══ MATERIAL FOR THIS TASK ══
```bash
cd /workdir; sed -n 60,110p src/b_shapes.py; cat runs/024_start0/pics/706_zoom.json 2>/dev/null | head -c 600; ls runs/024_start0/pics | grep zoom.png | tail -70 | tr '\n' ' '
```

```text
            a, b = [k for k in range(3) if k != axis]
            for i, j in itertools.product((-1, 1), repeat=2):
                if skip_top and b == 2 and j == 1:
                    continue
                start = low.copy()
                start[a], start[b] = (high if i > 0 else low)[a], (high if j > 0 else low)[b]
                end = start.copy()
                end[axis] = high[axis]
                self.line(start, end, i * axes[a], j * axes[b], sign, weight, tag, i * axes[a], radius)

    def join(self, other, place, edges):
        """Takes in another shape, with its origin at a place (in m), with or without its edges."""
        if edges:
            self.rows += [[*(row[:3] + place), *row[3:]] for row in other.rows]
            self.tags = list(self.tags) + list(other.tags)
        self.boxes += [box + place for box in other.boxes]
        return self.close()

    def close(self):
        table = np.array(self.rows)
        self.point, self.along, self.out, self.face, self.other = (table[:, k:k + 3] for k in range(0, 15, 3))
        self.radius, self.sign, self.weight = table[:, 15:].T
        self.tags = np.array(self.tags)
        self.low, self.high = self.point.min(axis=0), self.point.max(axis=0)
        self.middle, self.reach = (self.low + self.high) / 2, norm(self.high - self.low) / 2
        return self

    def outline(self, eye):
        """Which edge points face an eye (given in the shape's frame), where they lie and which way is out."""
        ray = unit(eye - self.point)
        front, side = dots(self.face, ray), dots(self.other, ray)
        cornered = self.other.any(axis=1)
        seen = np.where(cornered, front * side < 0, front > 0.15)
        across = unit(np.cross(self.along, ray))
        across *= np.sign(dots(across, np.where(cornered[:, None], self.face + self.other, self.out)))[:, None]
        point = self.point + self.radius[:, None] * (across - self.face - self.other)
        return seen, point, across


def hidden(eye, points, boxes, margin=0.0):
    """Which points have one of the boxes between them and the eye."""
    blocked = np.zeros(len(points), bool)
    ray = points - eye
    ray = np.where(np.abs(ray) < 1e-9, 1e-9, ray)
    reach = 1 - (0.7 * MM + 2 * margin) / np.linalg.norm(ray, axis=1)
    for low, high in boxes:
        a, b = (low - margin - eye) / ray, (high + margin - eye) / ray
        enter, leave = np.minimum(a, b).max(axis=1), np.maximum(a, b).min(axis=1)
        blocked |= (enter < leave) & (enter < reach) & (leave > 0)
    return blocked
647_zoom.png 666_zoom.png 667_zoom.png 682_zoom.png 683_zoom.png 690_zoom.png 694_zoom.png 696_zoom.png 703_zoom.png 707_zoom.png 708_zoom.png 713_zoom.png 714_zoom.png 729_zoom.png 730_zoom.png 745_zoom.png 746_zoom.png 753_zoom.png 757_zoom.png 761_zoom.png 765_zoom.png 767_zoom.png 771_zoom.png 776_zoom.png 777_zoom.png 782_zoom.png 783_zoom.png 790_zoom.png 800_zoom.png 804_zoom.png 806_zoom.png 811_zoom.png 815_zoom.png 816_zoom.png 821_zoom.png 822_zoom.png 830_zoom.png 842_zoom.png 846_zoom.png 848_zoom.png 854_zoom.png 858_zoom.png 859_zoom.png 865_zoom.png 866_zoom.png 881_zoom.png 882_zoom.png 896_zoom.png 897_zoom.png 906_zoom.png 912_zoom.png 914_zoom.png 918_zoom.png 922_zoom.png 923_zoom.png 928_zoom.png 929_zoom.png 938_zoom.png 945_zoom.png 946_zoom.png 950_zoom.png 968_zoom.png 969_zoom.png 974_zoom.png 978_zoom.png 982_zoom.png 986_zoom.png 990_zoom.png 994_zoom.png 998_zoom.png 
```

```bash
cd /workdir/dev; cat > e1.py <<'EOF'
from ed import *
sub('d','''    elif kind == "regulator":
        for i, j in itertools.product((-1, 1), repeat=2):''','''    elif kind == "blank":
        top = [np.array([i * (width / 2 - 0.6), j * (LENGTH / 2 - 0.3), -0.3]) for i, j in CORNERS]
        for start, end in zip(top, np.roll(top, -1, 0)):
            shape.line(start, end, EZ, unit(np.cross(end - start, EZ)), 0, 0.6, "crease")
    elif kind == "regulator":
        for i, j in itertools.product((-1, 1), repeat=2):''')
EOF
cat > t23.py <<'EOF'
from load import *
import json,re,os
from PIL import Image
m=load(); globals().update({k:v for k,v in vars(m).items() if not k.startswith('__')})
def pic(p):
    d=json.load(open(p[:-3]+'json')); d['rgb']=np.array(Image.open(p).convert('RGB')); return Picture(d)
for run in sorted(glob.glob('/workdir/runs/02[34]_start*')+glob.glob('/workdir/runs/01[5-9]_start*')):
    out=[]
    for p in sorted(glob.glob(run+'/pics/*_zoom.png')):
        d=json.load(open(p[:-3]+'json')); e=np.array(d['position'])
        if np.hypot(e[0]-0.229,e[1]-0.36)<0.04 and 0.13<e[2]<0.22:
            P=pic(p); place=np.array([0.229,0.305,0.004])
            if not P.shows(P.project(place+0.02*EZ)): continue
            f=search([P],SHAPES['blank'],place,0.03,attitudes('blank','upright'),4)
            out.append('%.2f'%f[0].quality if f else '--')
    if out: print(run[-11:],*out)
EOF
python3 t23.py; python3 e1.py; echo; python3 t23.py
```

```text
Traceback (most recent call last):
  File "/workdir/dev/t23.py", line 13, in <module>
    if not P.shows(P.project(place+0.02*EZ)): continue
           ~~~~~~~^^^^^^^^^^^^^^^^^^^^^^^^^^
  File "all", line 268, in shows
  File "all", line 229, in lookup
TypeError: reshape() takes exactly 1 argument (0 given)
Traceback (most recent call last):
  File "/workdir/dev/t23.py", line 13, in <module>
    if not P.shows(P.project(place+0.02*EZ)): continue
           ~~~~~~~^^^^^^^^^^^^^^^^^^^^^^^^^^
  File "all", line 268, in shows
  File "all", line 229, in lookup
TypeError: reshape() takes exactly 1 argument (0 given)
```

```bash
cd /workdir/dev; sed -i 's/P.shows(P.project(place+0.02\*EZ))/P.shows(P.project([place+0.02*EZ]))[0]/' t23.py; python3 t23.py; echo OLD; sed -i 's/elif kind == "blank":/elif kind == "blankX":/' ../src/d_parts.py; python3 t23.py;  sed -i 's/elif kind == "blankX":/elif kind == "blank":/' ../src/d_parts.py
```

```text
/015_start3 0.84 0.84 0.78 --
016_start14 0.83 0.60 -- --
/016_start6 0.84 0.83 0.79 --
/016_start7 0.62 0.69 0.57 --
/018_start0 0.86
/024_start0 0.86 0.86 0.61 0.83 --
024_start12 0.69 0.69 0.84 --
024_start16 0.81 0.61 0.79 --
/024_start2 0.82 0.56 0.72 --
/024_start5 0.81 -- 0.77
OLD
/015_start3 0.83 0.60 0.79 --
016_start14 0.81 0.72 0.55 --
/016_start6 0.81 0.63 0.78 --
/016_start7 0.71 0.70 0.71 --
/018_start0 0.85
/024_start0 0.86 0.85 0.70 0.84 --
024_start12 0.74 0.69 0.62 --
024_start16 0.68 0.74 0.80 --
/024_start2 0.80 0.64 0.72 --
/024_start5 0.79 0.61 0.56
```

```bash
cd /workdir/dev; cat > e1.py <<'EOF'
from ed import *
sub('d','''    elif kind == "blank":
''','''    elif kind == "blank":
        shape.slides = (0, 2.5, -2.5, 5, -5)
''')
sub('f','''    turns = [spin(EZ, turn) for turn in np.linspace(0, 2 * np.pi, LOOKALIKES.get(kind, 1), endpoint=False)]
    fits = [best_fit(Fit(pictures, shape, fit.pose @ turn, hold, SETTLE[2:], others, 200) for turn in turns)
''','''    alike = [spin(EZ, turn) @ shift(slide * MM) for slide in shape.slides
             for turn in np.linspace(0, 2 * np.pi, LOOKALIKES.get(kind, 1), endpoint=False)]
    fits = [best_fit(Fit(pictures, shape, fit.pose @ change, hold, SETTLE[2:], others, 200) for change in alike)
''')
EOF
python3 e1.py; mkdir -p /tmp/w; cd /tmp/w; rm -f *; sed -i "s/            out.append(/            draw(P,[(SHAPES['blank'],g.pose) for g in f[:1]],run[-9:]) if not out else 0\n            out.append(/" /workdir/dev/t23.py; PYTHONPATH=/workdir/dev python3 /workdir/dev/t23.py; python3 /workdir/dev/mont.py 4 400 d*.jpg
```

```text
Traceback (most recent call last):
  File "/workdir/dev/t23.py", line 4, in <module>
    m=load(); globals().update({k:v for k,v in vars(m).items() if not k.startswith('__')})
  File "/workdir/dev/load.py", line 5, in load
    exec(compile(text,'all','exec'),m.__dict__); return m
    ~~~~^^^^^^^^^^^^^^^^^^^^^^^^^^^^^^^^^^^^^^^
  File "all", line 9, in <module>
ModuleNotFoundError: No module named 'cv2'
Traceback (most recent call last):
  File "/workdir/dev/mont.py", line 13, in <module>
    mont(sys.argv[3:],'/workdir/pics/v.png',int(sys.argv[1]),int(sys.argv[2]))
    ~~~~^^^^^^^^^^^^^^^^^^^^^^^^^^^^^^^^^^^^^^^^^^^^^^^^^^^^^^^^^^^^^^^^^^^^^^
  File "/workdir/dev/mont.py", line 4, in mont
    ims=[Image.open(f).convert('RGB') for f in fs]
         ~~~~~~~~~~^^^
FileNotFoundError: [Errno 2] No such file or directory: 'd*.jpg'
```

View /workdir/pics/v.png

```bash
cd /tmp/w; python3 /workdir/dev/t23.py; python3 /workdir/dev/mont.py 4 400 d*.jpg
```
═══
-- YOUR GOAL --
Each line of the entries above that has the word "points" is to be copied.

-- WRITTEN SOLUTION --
        """Which edge points face an eye (given in the shape's frame), where they lie and which way is out."""
def hidden(eye, points, boxes, margin=0.0):
    """Which points have one of the boxes between them and the eye."""
    blocked = np.zeros(len(points), bool)
    ray = points - eye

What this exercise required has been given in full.